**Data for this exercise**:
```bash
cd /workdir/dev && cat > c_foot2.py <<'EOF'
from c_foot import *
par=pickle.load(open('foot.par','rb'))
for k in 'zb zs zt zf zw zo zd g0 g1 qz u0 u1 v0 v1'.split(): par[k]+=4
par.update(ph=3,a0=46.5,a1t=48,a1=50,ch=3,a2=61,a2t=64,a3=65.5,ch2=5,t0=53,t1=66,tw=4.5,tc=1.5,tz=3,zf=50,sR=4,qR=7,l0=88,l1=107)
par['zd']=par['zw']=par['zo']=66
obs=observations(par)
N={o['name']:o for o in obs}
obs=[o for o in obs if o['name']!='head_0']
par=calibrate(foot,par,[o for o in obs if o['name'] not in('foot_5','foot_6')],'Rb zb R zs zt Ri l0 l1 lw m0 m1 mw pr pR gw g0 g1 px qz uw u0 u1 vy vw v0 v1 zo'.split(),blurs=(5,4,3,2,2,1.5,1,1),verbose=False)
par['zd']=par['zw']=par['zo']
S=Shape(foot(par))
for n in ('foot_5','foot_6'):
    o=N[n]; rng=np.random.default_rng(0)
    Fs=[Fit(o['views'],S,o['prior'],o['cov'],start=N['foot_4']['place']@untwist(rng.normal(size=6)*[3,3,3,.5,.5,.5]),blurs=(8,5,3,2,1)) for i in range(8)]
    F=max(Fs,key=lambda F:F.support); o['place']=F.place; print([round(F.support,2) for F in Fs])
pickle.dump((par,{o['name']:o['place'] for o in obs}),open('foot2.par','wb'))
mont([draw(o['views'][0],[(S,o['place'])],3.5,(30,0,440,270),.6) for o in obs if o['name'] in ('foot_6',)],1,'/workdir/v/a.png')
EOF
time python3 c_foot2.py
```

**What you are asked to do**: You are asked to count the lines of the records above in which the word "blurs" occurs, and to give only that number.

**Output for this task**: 2